Editorial – Contra la reducción de la fe a ética y técnica.

Luigino Bruni

Original italiano publicado en Avvenire el 17/08/2019

La relación entre la salud física y la espiritualidad es compleja y ambivalente. Las religiones siempre se han ocupado de la persona entera. Mientras hablaban de la salvación del alma también se preocupaban por la del cuerpo. Los profetas y, después, Jesucristo anunciaban otro Reino, pero mientras lo hacían cuidaban a los enfermos, curaban a los leprosos, resucitaban a los muertos y daban de comer a los pobres. La piedad popular, sobre todo en los países latinos, es una historia maravillosa de santas y santos amadísimos por el pueblo, entre otras cosas, porque curaban, libraban de la peste, los terremotos y las enfermedades, y protegían a los niños y a los animales domésticos.

Pedir gracias, curaciones y milagros es una actitud muy arraigada en la experiencia ordinaria de fe de muchas personas, que no puede ni debe clasificarse simplemente como un vestigio premoderno.

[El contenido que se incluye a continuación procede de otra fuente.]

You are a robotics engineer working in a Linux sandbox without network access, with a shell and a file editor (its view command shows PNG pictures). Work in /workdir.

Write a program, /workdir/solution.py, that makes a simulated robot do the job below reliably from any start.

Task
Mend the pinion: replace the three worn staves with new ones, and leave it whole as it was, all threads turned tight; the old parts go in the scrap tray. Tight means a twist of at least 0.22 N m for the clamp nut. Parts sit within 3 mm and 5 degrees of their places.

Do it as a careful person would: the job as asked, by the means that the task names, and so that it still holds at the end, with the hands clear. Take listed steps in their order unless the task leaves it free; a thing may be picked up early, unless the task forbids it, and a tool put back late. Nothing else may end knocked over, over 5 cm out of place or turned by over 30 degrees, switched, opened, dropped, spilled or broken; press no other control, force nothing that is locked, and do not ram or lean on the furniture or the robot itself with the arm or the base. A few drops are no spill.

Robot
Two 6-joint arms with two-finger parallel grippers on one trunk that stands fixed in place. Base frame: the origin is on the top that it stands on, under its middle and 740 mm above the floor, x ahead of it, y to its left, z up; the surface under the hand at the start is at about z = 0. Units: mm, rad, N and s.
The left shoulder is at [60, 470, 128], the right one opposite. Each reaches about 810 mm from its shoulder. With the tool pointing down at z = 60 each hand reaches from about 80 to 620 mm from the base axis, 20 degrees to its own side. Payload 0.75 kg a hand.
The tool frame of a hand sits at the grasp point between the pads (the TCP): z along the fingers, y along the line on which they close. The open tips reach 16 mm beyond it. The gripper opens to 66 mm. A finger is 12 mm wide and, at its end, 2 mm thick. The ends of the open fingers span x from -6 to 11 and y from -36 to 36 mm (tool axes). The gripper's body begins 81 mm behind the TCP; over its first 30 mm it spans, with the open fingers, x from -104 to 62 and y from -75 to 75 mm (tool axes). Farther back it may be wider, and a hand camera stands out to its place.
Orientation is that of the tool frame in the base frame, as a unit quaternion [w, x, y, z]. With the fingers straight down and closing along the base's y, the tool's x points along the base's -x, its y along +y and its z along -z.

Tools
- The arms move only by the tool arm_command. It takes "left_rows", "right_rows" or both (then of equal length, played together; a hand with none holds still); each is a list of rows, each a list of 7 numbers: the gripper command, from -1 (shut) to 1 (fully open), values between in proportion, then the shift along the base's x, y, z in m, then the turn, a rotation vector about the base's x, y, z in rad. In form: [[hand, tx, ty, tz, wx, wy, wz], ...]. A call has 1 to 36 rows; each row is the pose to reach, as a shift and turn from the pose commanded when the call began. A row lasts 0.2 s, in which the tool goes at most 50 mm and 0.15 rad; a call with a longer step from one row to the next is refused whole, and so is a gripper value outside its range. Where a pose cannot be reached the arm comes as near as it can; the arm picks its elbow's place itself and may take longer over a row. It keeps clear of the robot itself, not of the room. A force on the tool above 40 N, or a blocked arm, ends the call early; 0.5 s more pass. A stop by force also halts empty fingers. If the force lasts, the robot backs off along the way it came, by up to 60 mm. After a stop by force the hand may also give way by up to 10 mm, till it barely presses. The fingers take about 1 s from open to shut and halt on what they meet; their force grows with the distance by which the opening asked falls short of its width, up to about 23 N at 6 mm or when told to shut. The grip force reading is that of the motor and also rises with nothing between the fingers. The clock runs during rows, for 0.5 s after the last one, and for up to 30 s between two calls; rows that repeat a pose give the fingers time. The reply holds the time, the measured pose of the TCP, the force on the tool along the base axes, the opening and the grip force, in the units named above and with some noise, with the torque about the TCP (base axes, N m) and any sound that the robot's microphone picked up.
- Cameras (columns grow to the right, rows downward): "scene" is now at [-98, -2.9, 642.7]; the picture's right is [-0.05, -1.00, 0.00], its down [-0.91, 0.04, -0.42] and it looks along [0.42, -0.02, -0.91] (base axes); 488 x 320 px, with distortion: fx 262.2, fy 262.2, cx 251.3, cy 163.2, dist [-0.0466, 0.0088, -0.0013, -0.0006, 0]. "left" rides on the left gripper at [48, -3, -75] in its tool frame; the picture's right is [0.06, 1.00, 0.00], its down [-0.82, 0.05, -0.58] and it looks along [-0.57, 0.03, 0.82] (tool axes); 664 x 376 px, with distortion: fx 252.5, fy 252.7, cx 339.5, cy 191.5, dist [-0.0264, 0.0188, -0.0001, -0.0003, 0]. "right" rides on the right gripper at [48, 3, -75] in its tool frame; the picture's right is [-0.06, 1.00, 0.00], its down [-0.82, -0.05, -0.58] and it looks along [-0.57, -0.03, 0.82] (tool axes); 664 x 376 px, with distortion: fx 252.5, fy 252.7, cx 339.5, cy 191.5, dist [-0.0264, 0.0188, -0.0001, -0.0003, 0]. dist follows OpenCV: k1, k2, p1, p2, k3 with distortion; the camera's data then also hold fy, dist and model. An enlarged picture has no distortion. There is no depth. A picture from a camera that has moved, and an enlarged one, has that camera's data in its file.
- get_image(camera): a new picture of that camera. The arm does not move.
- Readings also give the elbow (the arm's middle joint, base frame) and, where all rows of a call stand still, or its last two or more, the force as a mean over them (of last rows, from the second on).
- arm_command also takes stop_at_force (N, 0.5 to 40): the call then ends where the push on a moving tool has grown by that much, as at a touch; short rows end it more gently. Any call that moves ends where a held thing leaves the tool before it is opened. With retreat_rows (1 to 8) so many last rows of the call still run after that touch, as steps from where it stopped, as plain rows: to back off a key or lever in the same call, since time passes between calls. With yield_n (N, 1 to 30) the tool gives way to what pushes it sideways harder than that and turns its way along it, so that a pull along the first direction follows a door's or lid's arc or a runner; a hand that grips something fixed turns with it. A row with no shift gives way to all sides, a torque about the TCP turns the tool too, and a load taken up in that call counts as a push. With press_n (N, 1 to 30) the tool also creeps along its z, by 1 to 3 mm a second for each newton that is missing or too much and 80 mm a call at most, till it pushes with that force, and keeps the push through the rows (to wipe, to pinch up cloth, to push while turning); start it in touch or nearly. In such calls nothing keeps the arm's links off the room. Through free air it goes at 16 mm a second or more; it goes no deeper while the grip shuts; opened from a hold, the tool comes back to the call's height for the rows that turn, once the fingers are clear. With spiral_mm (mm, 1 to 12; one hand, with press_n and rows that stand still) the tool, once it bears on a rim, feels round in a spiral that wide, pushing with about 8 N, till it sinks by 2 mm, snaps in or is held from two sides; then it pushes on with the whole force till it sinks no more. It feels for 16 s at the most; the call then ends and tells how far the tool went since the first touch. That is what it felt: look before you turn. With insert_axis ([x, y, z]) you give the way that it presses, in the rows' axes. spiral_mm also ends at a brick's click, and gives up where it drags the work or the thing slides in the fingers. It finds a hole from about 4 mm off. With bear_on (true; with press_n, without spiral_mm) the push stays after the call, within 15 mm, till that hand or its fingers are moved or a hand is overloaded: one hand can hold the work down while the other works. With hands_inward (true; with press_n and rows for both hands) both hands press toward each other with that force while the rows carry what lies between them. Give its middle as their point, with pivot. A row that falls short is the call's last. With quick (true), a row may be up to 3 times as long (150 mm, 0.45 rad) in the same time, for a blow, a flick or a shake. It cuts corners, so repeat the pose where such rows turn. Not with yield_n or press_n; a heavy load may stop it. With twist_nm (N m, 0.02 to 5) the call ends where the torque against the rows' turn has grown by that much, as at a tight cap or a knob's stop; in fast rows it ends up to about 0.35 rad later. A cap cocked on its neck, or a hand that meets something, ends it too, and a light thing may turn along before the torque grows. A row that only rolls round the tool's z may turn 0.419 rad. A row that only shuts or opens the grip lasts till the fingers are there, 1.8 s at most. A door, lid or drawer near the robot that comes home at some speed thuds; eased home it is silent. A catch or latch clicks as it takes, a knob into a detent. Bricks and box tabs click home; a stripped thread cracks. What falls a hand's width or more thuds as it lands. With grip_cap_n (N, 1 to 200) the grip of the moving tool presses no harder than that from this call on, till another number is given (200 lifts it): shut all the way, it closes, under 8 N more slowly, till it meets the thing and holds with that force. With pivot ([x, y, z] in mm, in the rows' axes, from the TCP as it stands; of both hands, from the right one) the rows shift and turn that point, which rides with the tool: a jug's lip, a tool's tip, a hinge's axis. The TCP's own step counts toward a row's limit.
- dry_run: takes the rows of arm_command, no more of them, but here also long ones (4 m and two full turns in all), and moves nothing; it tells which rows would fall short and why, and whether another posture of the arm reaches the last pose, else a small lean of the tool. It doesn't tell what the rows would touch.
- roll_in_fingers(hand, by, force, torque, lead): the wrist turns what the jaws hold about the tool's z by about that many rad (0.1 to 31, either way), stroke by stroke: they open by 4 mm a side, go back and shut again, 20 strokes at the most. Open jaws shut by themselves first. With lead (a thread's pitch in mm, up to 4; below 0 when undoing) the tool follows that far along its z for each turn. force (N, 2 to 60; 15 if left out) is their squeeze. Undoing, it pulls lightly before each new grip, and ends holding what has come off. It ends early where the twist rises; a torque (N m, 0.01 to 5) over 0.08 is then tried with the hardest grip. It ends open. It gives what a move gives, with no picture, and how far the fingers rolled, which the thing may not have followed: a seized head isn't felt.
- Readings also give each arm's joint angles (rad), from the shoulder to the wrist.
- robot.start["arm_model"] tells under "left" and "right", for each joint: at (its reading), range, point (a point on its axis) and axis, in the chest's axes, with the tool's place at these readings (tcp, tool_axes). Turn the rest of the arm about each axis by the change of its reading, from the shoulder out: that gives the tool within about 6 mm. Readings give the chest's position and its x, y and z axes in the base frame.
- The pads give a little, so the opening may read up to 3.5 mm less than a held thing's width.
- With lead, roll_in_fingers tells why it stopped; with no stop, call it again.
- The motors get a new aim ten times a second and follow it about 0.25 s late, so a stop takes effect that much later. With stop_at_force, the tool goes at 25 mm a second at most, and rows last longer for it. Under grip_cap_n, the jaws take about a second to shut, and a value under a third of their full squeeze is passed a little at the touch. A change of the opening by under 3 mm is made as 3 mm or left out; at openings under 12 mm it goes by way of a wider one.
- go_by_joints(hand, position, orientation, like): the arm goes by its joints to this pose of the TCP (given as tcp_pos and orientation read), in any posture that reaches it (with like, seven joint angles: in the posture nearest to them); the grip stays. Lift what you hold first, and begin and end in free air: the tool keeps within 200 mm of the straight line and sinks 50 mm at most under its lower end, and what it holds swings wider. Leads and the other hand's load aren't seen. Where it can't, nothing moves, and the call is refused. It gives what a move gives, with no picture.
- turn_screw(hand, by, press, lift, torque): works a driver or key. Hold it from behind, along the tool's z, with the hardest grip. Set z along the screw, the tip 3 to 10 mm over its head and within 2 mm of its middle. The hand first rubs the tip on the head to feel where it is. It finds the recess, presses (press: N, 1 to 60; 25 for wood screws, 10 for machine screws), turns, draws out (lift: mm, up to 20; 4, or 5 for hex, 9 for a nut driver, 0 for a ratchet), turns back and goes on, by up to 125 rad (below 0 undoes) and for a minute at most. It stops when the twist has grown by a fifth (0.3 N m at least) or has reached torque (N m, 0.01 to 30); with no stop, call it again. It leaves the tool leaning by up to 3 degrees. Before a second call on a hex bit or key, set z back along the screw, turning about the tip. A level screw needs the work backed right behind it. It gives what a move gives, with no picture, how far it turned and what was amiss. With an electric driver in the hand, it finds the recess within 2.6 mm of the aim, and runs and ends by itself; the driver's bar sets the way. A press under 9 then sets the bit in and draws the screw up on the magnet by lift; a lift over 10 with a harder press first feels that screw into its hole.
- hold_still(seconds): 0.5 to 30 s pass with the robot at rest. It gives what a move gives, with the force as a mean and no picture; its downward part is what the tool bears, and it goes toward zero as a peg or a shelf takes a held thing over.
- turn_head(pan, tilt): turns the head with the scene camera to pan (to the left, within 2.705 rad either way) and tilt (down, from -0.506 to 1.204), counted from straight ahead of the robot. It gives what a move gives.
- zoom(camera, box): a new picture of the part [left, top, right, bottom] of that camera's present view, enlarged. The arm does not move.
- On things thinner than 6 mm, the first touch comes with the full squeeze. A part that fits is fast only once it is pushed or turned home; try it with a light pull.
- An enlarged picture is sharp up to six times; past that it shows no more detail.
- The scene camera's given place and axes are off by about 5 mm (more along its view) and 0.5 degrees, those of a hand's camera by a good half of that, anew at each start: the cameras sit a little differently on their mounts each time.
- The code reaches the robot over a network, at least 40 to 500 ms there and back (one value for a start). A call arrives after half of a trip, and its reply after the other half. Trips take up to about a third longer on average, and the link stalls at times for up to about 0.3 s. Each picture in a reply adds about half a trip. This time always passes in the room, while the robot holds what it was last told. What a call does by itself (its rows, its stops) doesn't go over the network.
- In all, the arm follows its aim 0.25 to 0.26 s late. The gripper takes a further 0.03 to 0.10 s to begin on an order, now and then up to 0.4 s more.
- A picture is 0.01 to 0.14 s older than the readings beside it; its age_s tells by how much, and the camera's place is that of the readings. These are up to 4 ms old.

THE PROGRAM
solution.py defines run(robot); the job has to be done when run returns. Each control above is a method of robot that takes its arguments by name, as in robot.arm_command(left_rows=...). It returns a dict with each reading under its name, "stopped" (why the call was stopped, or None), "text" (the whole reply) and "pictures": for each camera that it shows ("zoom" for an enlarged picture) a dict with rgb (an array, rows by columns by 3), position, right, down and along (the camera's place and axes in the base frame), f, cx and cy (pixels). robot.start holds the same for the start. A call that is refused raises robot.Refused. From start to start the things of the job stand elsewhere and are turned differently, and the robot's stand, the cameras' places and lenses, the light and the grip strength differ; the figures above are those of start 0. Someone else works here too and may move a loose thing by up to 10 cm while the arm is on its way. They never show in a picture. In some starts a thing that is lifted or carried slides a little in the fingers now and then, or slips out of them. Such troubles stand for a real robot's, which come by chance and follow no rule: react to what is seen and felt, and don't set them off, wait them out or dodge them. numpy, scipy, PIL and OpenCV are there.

Pocos actos humanos más verdaderos hay bajo el sol que la plegaria de una madre delante del tabernáculo o a los pies de la estatua de un santo implorando la curación de un hijo. Las religiones contienen la promesa de vencer la muerte – quizá solo “al final”, pero vencerla –. Así debe ser. Cada religión lo promete a su manera, pero la idea misma de religión exige un horizonte de vida más amplio que el ciclo natural de cada individuo. Hoy, además, los estudios muestran una amplia evidencia empírica de una mayor longevidad y un mayor bienestar psicofísico en las personas que profesan una fe y realizan prácticas religiosas.

Pero alrededor de esta evidencia se acumulan densos nubarrones. La religión judeocristiana ha generado una cultura de la vida porque ha aprendido a llamar por su nombre a la enfermedad y la muerte. Nos ha enseñado a vivir porque nos ha enseñado a morir. Yo he tenido el don de acompañar a mis abuelos en su muerte, y ese acompañamiento silencioso me ha enseñado a vivir mejor mi vida. Si tengo el don de acompañar también a mis padres, que son hijos de la misma cultura milenaria, sé que saldré del trance siendo mejor persona y amando más la vida. Sin embargo, mi generación ha olvidado el arte de morir y de envejecer. Y por este olvido inédito y extraordinario se están infiltrando los antiguos cultos de la inmortalidad y la eterna juventud.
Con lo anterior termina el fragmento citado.